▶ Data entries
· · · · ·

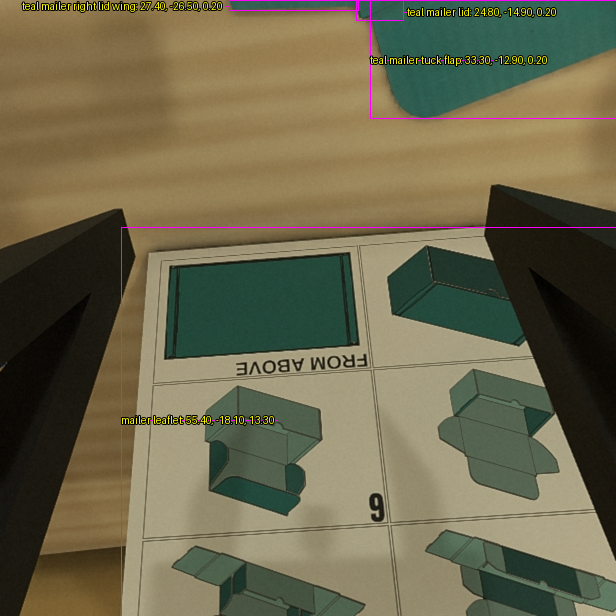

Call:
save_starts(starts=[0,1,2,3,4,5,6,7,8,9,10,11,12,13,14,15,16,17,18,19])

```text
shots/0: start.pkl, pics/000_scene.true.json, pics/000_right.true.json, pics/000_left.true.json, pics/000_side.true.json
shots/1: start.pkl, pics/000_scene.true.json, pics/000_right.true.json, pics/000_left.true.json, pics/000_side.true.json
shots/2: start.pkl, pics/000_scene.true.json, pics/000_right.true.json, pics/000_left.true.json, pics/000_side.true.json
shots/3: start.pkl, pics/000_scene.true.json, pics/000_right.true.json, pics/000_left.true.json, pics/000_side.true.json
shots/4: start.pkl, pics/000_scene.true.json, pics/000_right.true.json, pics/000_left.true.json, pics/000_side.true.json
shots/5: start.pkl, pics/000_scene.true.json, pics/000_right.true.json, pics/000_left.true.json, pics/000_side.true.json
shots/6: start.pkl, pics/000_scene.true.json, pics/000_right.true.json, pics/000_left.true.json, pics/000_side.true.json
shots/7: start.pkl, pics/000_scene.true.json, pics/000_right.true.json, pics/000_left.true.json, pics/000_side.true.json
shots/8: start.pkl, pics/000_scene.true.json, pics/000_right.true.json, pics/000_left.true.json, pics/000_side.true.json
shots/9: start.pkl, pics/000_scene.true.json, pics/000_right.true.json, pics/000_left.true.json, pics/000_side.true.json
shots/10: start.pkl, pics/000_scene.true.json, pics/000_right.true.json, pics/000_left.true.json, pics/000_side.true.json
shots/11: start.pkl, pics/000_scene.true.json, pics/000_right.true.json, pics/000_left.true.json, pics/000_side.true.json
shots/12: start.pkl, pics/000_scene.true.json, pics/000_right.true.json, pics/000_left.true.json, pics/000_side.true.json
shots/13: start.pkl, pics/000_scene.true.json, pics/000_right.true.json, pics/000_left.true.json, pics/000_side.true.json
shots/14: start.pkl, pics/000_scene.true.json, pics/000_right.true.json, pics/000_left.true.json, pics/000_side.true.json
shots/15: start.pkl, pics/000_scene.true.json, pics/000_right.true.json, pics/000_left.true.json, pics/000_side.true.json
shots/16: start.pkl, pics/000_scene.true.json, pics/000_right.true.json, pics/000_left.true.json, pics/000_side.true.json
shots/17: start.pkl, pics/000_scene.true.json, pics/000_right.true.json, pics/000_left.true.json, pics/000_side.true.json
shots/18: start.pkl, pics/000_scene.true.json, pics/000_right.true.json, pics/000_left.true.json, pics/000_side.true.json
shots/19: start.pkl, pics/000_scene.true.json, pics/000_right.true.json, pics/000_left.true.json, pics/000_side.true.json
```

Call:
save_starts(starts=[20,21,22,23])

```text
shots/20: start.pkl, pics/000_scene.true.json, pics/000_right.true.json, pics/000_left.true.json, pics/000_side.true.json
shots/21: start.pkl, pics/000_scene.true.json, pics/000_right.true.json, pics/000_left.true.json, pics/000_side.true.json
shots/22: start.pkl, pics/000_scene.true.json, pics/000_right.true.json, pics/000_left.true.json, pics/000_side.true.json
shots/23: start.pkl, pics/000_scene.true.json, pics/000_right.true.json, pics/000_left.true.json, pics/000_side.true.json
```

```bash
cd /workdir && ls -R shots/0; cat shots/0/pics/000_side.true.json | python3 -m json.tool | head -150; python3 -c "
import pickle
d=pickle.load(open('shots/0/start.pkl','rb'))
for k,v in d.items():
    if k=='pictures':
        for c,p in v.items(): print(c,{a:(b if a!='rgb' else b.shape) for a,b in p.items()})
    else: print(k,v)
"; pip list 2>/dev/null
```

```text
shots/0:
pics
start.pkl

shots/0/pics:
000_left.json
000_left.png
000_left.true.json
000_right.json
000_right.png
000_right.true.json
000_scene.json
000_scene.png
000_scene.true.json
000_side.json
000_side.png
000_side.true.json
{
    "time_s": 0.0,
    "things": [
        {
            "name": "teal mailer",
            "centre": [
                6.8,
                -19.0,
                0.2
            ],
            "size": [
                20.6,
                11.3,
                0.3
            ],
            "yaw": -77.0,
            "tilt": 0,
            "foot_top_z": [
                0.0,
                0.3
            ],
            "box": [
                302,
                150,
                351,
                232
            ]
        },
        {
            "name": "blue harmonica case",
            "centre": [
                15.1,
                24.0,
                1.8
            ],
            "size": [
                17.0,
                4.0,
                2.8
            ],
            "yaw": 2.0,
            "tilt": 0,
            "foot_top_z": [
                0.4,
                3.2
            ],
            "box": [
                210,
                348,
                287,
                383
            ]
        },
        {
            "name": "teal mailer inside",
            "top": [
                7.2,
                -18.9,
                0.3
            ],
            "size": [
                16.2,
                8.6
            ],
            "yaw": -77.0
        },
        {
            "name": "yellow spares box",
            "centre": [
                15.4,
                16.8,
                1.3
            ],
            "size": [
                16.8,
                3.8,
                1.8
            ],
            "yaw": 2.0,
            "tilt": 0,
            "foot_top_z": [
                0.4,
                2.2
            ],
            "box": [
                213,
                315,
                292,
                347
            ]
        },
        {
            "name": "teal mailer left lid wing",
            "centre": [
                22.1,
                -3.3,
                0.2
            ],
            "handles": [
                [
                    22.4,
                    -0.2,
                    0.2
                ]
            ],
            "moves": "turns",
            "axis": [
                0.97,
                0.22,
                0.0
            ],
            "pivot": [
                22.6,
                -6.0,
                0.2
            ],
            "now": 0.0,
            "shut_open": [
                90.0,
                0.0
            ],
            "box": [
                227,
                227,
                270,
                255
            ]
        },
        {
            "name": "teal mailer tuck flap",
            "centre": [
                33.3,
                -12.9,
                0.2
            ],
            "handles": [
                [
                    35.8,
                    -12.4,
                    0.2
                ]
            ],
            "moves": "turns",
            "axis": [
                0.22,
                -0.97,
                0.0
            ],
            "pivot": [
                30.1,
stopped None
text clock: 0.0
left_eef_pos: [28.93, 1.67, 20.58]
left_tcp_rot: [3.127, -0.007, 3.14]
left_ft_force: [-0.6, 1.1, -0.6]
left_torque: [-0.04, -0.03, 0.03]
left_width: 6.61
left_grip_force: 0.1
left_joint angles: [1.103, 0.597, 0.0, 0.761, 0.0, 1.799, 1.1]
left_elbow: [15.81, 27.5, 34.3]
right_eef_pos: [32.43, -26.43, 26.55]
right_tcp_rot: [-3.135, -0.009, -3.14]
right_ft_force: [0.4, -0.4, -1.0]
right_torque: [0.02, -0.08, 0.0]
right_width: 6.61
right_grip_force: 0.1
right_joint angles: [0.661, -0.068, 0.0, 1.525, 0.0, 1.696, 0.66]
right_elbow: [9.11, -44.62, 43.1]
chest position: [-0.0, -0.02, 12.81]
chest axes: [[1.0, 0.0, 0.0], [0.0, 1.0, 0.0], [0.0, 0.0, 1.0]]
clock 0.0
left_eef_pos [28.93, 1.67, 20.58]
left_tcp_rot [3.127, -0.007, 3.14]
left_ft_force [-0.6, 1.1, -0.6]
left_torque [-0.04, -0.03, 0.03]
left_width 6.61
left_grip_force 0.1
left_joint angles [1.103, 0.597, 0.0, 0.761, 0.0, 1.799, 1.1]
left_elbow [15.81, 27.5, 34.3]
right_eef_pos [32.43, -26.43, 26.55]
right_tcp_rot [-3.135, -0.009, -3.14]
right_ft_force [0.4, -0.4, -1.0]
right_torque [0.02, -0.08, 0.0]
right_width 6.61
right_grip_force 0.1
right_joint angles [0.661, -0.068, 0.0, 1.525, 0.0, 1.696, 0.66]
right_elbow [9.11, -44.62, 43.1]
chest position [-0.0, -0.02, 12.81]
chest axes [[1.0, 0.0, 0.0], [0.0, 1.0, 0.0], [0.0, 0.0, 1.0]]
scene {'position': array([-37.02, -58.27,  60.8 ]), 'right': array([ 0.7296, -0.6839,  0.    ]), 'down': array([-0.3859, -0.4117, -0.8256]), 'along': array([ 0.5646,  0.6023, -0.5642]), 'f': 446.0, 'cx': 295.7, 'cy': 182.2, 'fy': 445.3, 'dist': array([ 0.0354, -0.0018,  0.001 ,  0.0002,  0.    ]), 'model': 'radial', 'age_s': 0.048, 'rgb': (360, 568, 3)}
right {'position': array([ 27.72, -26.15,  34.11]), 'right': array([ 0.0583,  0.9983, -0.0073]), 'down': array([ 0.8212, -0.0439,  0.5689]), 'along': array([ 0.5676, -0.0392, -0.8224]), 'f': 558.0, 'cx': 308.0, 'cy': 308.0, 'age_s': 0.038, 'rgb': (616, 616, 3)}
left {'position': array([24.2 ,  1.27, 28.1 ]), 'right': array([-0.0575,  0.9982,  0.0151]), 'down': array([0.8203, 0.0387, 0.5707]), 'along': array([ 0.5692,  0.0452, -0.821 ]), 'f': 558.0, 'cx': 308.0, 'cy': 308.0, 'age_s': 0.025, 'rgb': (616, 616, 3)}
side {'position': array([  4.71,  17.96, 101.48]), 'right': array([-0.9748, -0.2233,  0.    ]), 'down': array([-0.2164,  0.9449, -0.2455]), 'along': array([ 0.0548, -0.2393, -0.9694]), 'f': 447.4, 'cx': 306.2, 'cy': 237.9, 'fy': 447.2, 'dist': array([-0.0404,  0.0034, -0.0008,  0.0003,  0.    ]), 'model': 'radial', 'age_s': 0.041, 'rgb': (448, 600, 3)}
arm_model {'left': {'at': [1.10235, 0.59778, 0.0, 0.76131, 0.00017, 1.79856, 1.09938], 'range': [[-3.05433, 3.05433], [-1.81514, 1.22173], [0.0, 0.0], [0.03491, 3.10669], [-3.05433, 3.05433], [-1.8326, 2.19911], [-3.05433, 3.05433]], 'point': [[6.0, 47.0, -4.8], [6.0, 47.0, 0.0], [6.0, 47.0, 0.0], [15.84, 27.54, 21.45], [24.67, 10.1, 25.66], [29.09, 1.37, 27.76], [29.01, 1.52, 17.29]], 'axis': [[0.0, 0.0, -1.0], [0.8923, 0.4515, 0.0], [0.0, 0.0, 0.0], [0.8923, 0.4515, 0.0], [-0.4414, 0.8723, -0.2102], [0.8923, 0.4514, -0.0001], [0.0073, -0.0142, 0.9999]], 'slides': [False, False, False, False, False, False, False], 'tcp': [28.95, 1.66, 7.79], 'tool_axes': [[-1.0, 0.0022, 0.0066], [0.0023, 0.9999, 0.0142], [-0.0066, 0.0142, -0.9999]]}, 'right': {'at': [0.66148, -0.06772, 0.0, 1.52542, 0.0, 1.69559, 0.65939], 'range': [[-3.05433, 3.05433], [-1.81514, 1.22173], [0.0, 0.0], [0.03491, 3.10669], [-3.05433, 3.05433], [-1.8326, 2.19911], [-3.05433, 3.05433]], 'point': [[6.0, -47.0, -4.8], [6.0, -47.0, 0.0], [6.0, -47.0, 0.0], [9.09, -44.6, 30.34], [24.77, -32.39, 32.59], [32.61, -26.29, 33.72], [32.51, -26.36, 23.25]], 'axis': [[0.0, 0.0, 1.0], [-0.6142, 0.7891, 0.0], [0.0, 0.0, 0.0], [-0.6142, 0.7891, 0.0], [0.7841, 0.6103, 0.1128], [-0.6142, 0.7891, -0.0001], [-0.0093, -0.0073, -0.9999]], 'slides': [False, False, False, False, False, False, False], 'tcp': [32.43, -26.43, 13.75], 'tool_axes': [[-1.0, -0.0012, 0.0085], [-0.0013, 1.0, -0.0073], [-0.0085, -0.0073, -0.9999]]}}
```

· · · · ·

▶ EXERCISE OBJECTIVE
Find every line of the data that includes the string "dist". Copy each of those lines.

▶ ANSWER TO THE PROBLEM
scene {'position': array([-37.02, -58.27,  60.8 ]), 'right': array([ 0.7296, -0.6839,  0.    ]), 'down': array([-0.3859, -0.4117, -0.8256]), 'along': array([ 0.5646,  0.6023, -0.5642]), 'f': 446.0, 'cx': 295.7, 'cy': 182.2, 'fy': 445.3, 'dist': array([ 0.0354, -0.0018,  0.001 ,  0.0002,  0.    ]), 'model': 'radial', 'age_s': 0.048, 'rgb': (360, 568, 3)}
side {'position': array([  4.71,  17.96, 101.48]), 'right': array([-0.9748, -0.2233,  0.    ]), 'down': array([-0.2164,  0.9449, -0.2455]), 'along': array([ 0.0548, -0.2393, -0.9694]), 'f': 447.4, 'cx': 306.2, 'cy': 237.9, 'fy': 447.2, 'dist': array([-0.0404,  0.0034, -0.0008,  0.0003,  0.    ]), 'model': 'radial', 'age_s': 0.041, 'rgb': (448, 600, 3)}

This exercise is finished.